銘仙に魅せられて
伊勢崎めいせん屋 金井珠代
伊勢崎市出身でもなく、着物愛好家でもありません。
伊勢崎市に住んだのがきっかけで、縁あって市の臨時職員から、観光物産協会職員に。気が付いてみれば、なんと20年お世話になりました。
還暦を過ぎ、銘仙プランナーとして新たなスタートを切るために、昨年12月に退職しました。(在職中、お世話になった方にこの場で感謝、感謝。ありがとうございました。)
伊勢崎の観光を掘り起こす仕事に関わる中で、たくさんの人に出会い、たくさんのご縁をいただき、たくさんの楽しい夢を見てきました。
「焼きまんじゅう」「国定忠治」「伊勢崎銘仙」と無我夢中でPRし、趣味と実益を兼ねた時間を過ごしてきた20年。
元々熱中癖がある困った性格、気が付けば、まだ夢の続きの中にいて、家族、友人も巻き込んで「伊勢崎銘仙」にどっぷりハマっています。「銘仙狂い」です。
そんな訳で、知れば知るほど好奇心を満たしてくれる伊勢崎銘仙をいろんな角度から追いかけて行きますので、糸へんの「ご縁」がありますことを願って、発信していきたいと思います。よろしく、おねがいします。
(本人唯一の着物写真、右は和裁の現代の名工・川岸美枝子さん)
伊勢崎銘仙
明治、大正、昭和の時代にふだん着、おしゃれ着として日本の女性たちを色鮮やかに装った伊勢崎銘仙。

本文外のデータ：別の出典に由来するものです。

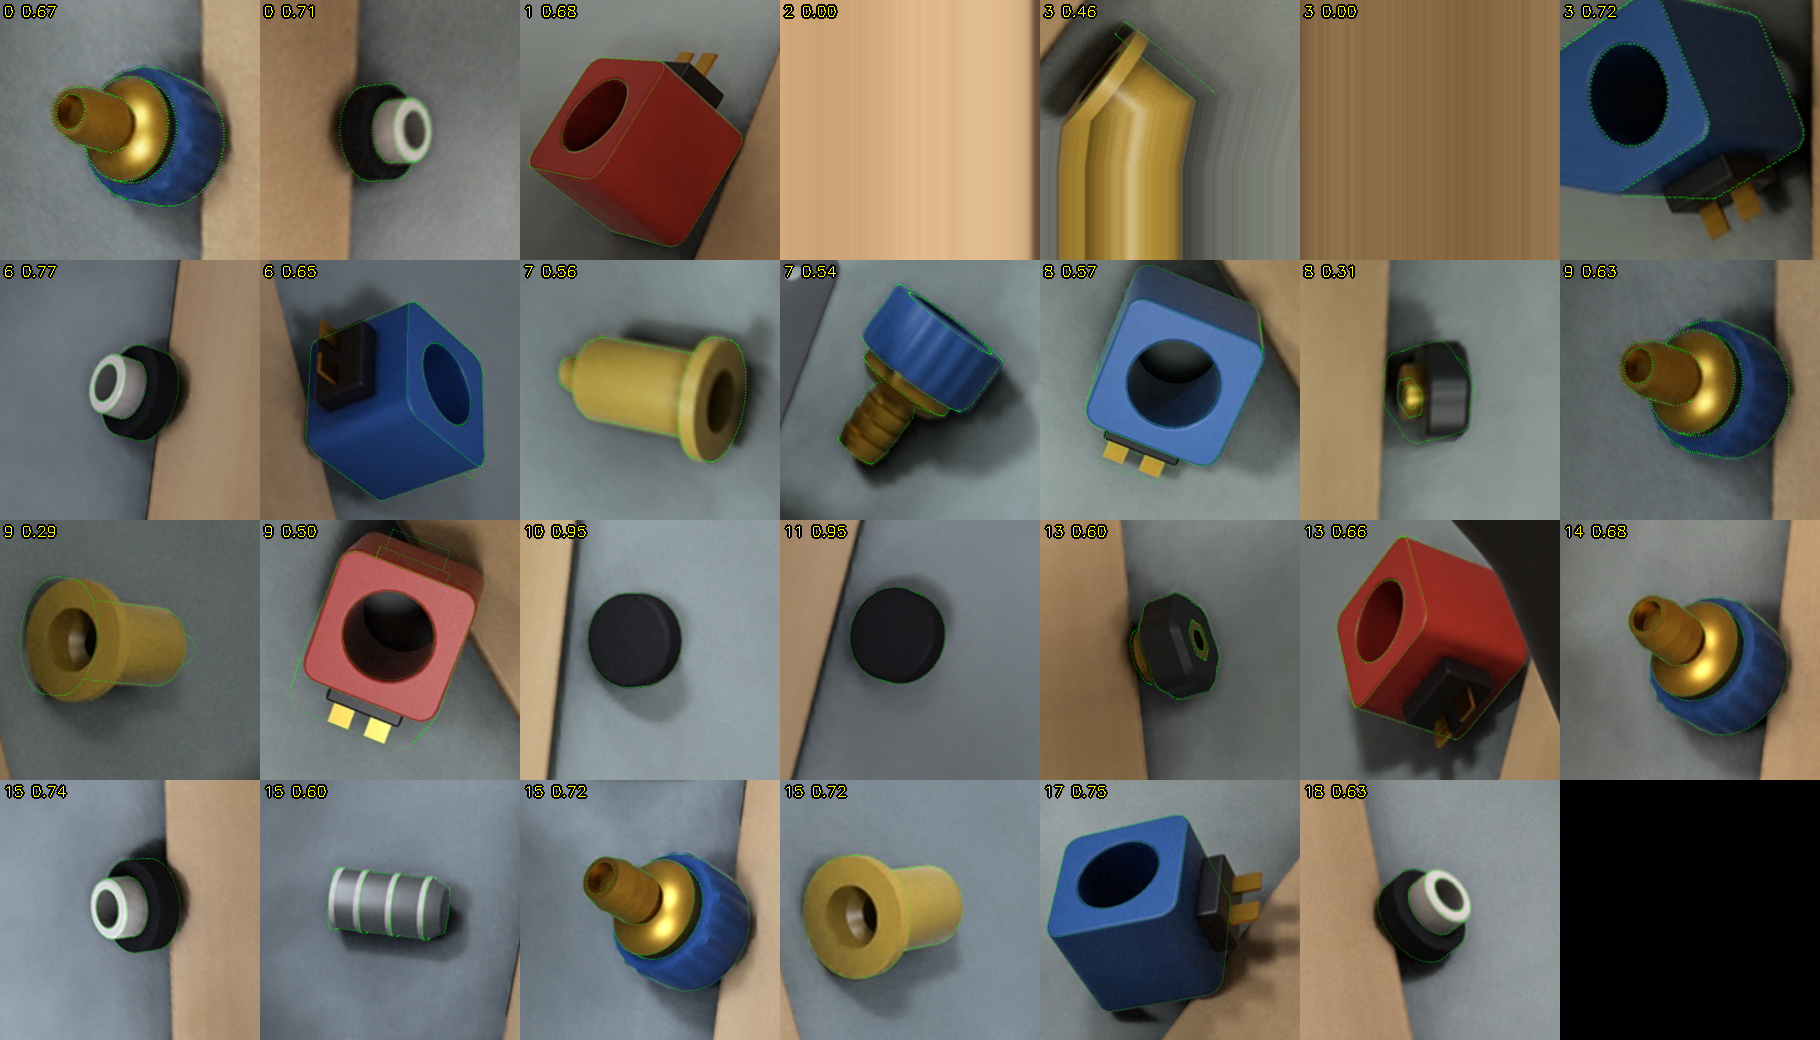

昭和5年(1930)、日本の人口が約7000万人の時に456万反の生産量を誇っていました。当時の日本女性の10人にひとりが伊勢崎銘仙を着ていたことになります。
着物には大きく分けて、大島紬や久留米絣のように織る前の糸に色柄を付ける「先染め」と、友禅や江戸小紋のように織った後の反物に柄をつける「後染め」の方法があります。
伊勢崎銘仙は「先染め」の平織り絹織物です。たて糸に柄をつけるだけではなく、よこ糸にも柄をつけ、手ばた機でたてとよこの糸を1本1本併せて織ったところが、大きな特徴です。
伊勢崎銘仙はその多様な需要を充たすため、産業として高度に分業化し、高い技術を持った多くの職人の手で生み出されていました。戦後の洋装化によって需要が減ってくると、産業として成り立たなくなり、以前のような銘仙は作れなくなってしまいました。
しかし今、ポップで斬新なデザインが魅力的!と、若い女性を中心に「アンティーク銘仙」ブームが巻き起こっています。
伊勢崎織物の発祥について
続日本記(しょくにほんぎ)に、和銅7年(714)上野(こうずけ)(群馬県)、相模(さがみ)(神奈川県)、常陸(ひたち)(茨城県)の三国は、絁(ふとり)を朝廷に納めなさいと、命ぜられたと記されています。また、延喜5年(786)には、この三国に加え甲斐(かい)(山梨県)、武蔵(むさし)(埼玉県)、下野(しもつけ)(栃木県)、駿河(するが)(静岡県)の7カ国は、絹及び絁(ふとり)の納付を義務付けられたと記されています。
江戸時代には、農家が農閑期を利用して、玉糸やのし糸などくず繭を利用し、草や木の皮で染色し、縞柄の織物を作っていました。それが、渋みをおびた丈夫で温かい着尺地だということで評判を呼び、五代将軍綱吉公の時代から、京、大阪、江戸をはじめ諸国に広められ、「太織」または「縞」といわれたようです。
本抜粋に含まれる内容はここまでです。